Como también lo son, pero poco, las tímidas mejoras de calidad de vida que incorpora un sistema de progresión que sabe a oportunidad perdida, porque si de algo debería haber servido este poso de madurez era para sacudirse las cadenas que más le pesaban al original: las de esos “toques RPG” tan de la pasada generación que convertían en un fastidio importante la gestión de un inventario innecesariamente complejo. No hablo de simplificar, sino de optimizar, y de un ejercicio de pulido y navegabilidad que aquí se ha obviado en favor de medidas tan anecdóticas como hacer las barritas de las stats de fuerza y defensa más grandes que las de sus compañeras. Puede que me equivoque, puede que ese infierno de pomos de la condenación +15 fuera un diseño minimalista ejemplar y puede que hubiera fans apasionados de su engorrosa manera de equiparse modificadores, pero creo sinceramente que ha faltado valor aquí y que nadie se hubiera enfadado si subir de nivel el ataque rúnico ligero hubiera implicado ahora moverse por menos de cinco pestañas. Y aún así, lo habéis adivinado: funciona. Aunque diría que en este caso es un asunto de familiaridad y memoria muscular más que cualquier otra cosa.

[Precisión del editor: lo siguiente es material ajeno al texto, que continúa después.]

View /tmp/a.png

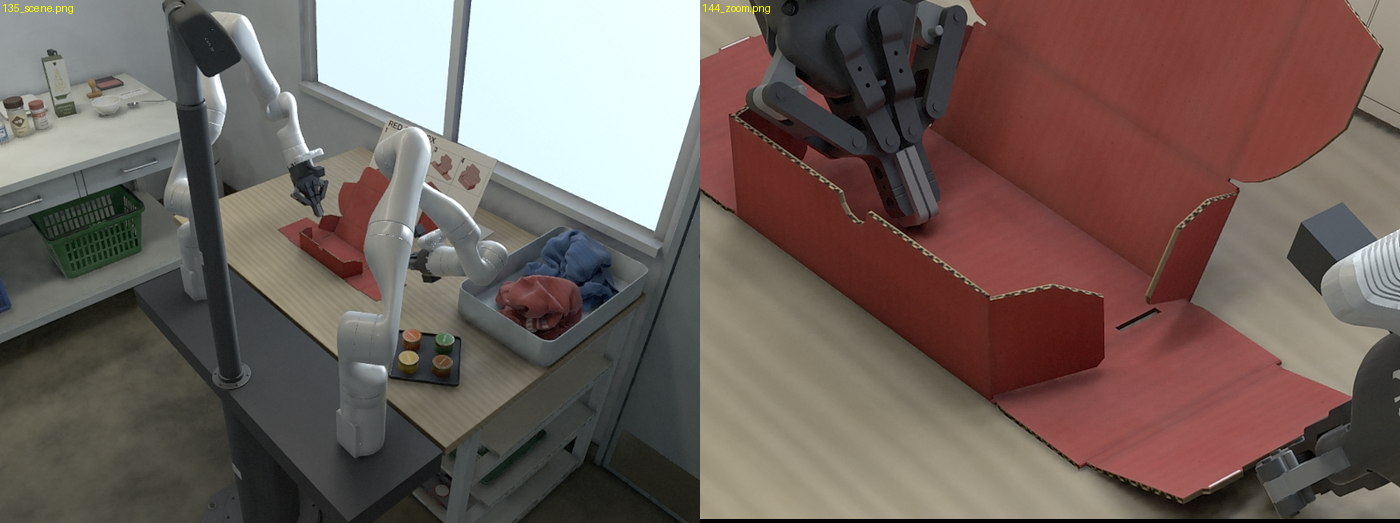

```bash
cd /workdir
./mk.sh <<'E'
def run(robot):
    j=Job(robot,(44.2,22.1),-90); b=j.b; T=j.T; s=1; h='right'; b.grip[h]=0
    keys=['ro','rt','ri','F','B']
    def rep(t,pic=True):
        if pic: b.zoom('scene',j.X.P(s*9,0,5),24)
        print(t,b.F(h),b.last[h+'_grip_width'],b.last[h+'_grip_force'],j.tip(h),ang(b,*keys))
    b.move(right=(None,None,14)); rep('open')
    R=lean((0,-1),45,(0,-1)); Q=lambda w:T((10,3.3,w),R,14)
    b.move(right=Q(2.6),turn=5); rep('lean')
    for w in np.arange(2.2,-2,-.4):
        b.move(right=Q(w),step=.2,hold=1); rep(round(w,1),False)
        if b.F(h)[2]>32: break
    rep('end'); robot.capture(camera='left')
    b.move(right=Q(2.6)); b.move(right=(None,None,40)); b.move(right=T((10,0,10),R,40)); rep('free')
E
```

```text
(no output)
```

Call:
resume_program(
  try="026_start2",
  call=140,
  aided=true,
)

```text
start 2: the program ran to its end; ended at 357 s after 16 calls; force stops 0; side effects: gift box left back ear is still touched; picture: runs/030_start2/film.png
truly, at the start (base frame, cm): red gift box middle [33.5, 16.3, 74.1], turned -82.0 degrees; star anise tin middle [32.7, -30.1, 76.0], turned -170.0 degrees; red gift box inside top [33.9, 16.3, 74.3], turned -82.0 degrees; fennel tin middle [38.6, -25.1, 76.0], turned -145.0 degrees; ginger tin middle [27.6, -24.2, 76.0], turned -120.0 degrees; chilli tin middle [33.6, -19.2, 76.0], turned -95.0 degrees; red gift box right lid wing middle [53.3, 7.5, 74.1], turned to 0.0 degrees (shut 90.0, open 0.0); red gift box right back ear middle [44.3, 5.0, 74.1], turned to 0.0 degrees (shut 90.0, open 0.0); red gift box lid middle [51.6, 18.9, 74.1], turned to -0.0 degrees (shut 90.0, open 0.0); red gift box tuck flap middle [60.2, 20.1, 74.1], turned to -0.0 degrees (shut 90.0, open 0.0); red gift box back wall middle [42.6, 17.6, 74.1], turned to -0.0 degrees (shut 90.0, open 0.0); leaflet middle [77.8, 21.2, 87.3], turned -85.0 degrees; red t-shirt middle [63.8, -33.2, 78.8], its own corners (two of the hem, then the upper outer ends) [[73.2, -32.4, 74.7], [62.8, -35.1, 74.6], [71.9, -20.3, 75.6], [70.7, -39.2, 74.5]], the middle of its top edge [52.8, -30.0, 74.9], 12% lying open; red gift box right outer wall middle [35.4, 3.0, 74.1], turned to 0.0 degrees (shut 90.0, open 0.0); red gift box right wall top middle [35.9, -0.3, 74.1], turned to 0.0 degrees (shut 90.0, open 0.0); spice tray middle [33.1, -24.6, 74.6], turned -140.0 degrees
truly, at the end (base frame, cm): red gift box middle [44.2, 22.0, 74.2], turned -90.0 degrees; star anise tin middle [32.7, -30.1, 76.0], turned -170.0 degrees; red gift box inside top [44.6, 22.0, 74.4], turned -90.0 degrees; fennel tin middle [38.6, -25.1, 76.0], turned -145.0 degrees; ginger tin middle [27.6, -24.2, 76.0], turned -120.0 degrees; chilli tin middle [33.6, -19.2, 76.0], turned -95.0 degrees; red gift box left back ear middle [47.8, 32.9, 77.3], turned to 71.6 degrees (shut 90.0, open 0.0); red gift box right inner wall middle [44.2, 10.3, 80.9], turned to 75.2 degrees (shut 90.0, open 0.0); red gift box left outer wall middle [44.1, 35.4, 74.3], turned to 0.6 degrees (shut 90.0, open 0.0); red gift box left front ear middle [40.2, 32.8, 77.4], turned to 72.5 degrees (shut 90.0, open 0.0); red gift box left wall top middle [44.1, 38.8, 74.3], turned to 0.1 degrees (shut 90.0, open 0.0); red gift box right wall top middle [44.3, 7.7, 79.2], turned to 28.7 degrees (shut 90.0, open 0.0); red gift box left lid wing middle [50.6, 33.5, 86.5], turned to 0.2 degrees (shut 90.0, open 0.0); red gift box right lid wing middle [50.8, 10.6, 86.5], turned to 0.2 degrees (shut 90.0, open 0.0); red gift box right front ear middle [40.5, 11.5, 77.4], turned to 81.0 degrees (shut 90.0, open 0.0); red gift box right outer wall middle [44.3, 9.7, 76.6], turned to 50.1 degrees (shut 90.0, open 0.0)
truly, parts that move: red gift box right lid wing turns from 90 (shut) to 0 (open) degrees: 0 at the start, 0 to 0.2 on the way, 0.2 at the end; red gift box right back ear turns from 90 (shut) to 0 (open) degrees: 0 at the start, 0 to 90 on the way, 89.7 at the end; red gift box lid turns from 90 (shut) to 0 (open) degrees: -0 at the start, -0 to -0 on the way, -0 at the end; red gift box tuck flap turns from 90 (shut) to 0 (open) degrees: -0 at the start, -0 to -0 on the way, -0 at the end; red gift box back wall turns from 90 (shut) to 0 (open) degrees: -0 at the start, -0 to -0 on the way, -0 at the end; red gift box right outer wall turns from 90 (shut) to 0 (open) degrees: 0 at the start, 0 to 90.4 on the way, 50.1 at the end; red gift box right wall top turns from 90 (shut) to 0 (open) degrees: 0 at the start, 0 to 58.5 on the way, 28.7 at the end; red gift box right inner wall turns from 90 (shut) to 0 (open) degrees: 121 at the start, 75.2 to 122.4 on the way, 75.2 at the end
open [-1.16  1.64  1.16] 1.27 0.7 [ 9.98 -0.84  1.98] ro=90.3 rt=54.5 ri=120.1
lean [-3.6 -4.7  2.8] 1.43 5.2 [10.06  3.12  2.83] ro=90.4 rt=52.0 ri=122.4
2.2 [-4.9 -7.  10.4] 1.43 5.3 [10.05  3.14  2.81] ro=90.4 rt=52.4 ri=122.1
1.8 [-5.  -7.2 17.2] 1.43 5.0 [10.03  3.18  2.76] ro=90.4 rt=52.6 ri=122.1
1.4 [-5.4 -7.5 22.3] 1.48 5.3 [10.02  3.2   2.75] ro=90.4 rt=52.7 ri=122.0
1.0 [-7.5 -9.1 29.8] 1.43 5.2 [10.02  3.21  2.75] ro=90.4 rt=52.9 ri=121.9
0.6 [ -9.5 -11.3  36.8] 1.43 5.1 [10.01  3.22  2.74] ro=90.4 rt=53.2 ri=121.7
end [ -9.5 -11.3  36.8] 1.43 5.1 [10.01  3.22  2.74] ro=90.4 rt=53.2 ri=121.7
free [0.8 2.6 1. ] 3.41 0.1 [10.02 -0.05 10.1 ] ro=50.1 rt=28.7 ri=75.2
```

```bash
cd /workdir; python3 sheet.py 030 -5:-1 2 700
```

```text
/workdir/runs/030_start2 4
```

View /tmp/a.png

Y sí, siento que me repito, pero es que es lo que hay: God of War Ragnarok ante todo funciona, y si decía antes que negar su continuismo es estar un poquito ciego, creo que lo mismo sucede con la rotundidad de su fórmula y su contundencia a prueba de bombas. Joder, hay muy muy pocos juegos más contundentes que este. God of War era una base suficientemente sólida como para construir catedrales sobre sus hombros, y creo que en el fondo habla bien del medio, o de su madurez, el hecho de que las secuelas ya no tengan que entenderse como un electrodoméstico repleto de nuevas funciones y puedan limitarse a contar una nueva historia. Pero apostarlo todo a esa carta implica que esa carta sea un as, y ahí puede estar la diferencia entre funcionar y emocionar. Y por eso, para terminar, quiero recordaros otra escena del original: aquella en la que Kratos extendía la mano para acariciar a su hijo en el hombro pero se arrepentía al final. Eso es lo que hizo a God of War inmortal. Es ese tipo de sutileza, de elegancia, esa manera de tratar la vulnerabilidad y los silencios la que distingue a los juegos con los que te lo pasas pipa de las obras maestras que se te agarran al pecho durante toda la vida, y de esas escenas todavía no he encontrado ninguna. Espero hacerlo, porque ya os adelanto que sin armas nuevas puedo vivir. Aquí, y ese es el verdadero mérito de God of War, hemos venido a otra cosa.